Article écrit en collaboration avec Noé Grandotto, coach mental

En 2013, la surfeuse Maya Gabeira découvre le spot de Nazaré et tombe amoureuse de cette vague gigantesque. La même année, la spécialiste des big waves frôle la mort à cet endroit, lors d'un terrible accident. Aujourd'hui, la surfeuse dit se sentir prête à surfer de nouveau là-bas.

Comment surmonter le traumatisme d'un accident ou d'une chute, chez un surfeur pro ou amateur ? C'est ce que nous allons vous expliquer, grâce aux conseils de Noé Grandotto, coach mental de surfeurs.

Le retour après une chute, un combat physique et mental

La vie de sportif professionnel et tout particulièrement de sport extrêmes est souvent ponctuée de blessures ou de chutes plus ou moins importantes. Pour Noé Grandotto, "le retour à la compétition, aux challenges, ou tout simplement le retour à l'eau n'est pas évident et il peut naître une grande appréhension. La peur de la prise de contact à nouveau avec le défi, la chute dans le surf de gros par exemple, handicape grandement le retour à un haut niveau de performance. Plus globalement j'ai tendance à expliquer aux surfeurs avec qui je travaille l'importance de l'interaction entre les trois sphères mentales : les pensées (le cognitif), les émotions (l'émotionnel) et la remise en action (l'action/comportement)".

Les semaines qui suivent la chute sont primordiales. Le surfeur devra étape par étape prendre le chemin de la guérison. Pour cela il aura recours à des exercices physiques mais aussi à un travail mental afin de retrouver son niveau dans les meilleures conditions, en passant outre les appréhensions légitimes qu'il peut avoir.

Avoir vécu une chute, être blessé pendant de longues périodes peut être vécu comme une détresse psychologique.
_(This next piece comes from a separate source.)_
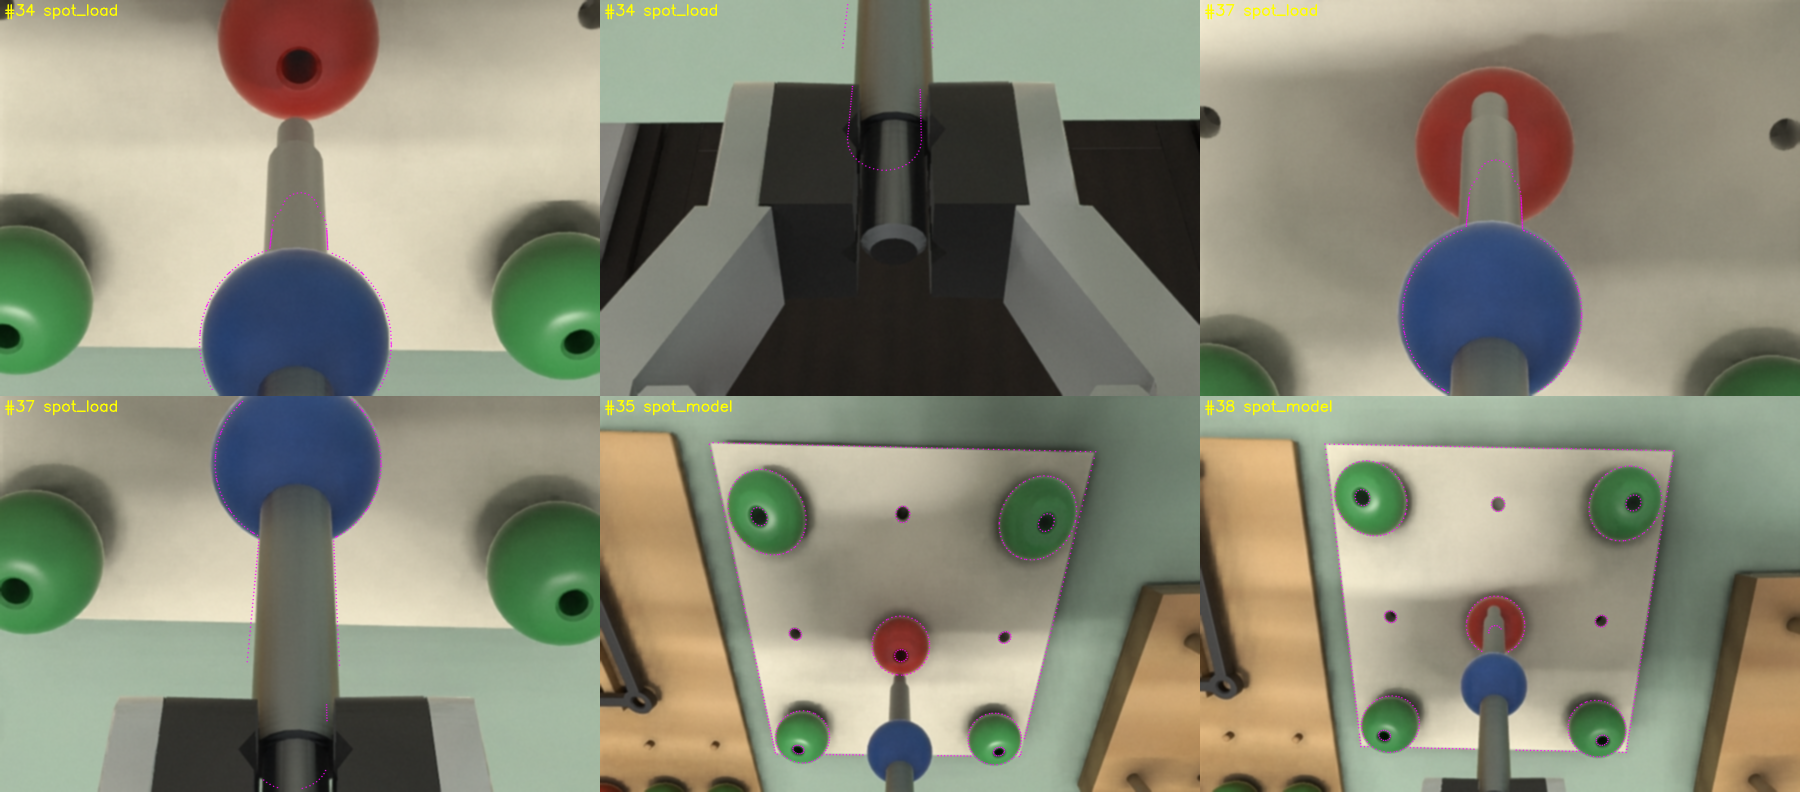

Il faut dans un premier temps accepter la chute. Le soutien social est alors important autant dans la sphère professionnelle que personnelle. Il faut que le surfeur sente que son entourage compte encore sur lui. C'est primordial dans le processus de guérison. Il est également très important que le surfeur soit écouté afin de verbaliser la peur, les craintes, ou autre frein possible au retour. La parole joue donc un rôle important dans le retour.

Retourner à l'eau implique souvent une appréhension. Le surfeur peut légitimement avoir la crainte de se confronter à nouveau au défi, à la vague surtout si la chute a été traumatisante. Notre coach mental explique : "le travail avec le préparateur mental va donc aider le surfeur à gommer ses peurs. Lorsque les peurs sont connues on pourra travailler en imagerie mentale par exemple. Il est essentiel et j'insisterai là dessus de retrouver des situations de réussite. Le préparateur mental accompagnera le surfeur à utiliser des outils pour contrôler ses pensées".

Prendre son temps

Se remettre psychologiquement d'un accident est souvent plus long que la récupération physique. Tout simplement, on ne se sent pas de retourner à l'eau. L'appréhension, le stress et la perte de confiance en soi sont des réactions normales après un tel choc émotionnel. D'après Noé Grandotto, "une des erreurs fréquentes est de vouloir revenir trop vite à l'eau. Les risques de récidive vont être plus élevés. Il y a un délai à respecter et on ne peut pas aller plus vite que la musique comme on dit. Parfois ça passe la première fois, la seconde et après on se retrouve face à des récidives. Il faut donc prendre son temps et surtout il ne faut pas comparer ses performances actuelles avec celles d'avant. Il faut rester centré sur soi pour justement rester optimiste, c'est ce que je dis souvent aux surfeurs qui se dispersent dans le passé, ou dans ce que les autres réalisent durant leur période de guérison".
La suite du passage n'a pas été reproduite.